Una mano se apoyó en su hombro al tiempo que una joven monja se inclinaba para dirigirse a ella.
– ¿Sor Fidelma? La madre abadesa requiere vuestra presencia en su aposento inmediatamente.
Sorprendida y hasta cierto punto desconcertada, Fidelma se levantó sin hacer caso de las miradas curiosas de la hermana Gwid y el hermano Taran y siguió a la religiosa. Una vez lejos del estrépito y la confusión reinantes en el sacrarium, recorrieron una serie de pasillos mucho más silenciosos hasta que por fin se encontraron dentro de la estancia de Hilda. La abadesa estaba de pie ante la chimenea, con las manos en la espalda, la expresión grave y el rostro demudado. El obispo Colmán se hallaba en el mismo asiento junto al fuego que había ocupado la tarde anterior. También estaba serio, como abatido por un problema grave. Ambos parecían demasiado preocupados para darse cuenta de la llegada de Fidelma.

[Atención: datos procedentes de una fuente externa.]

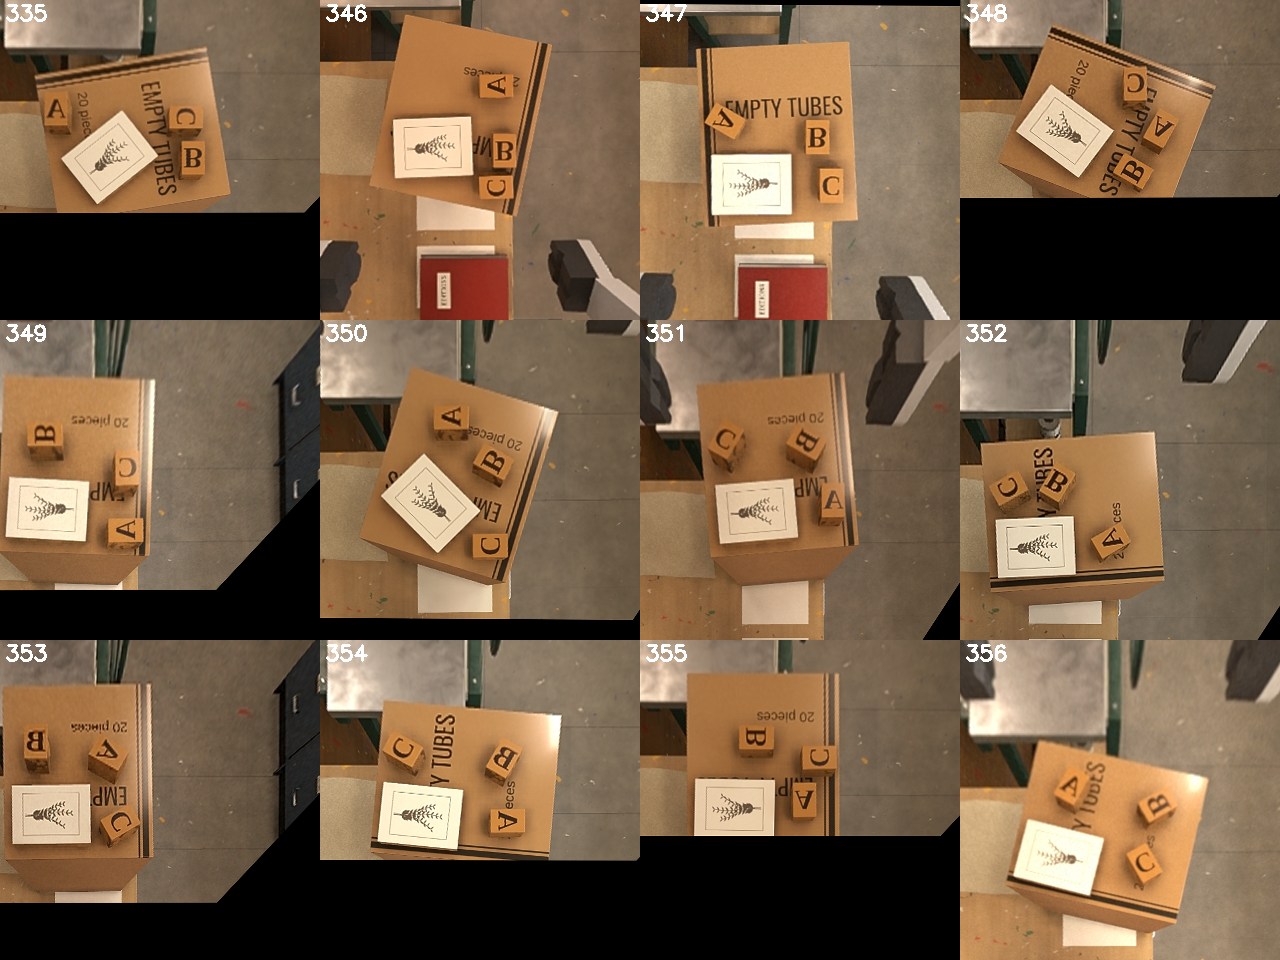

– Madre abadesa, ¿habéis mandado buscarme?
Hilda se serenó con un suspiro y miró a Colmán, que la invitó a hablar con un curioso gesto de su mano.
– Su ilustrísima me ha recordado que en vuestro país ejercéis como abogado, Fidelma.
La hermana frunció el ceño.
– Así es -confirmó, preguntándose qué había sucedido.
– Me ha recordado de igual manera que gozáis de una gran reputación en lo referente a desenmarañar misterios y resolver crímenes.
La curiosidad de Fidelma era cada vez mayor.
– Hermana Fidelma -prosiguió la abadesa tras una breve pausa-, necesito el talento de alguien como vos.
– Estoy deseosa de poner a vuestra disposición mis pobres aptitudes -repuso lentamente, preguntándose cuál sería el problema.
La abadesa Hilda se mordió el labio en un intento por encontrar las palabras adecuadas.
– Tengo malas noticias, hermana. La abadesa Étain de Kildare ha sido encontrada esta mañana en su celda, con la garganta cortada… de forma tan horrible que sólo cabe una interpretación: la abadesa ha sido asesinada.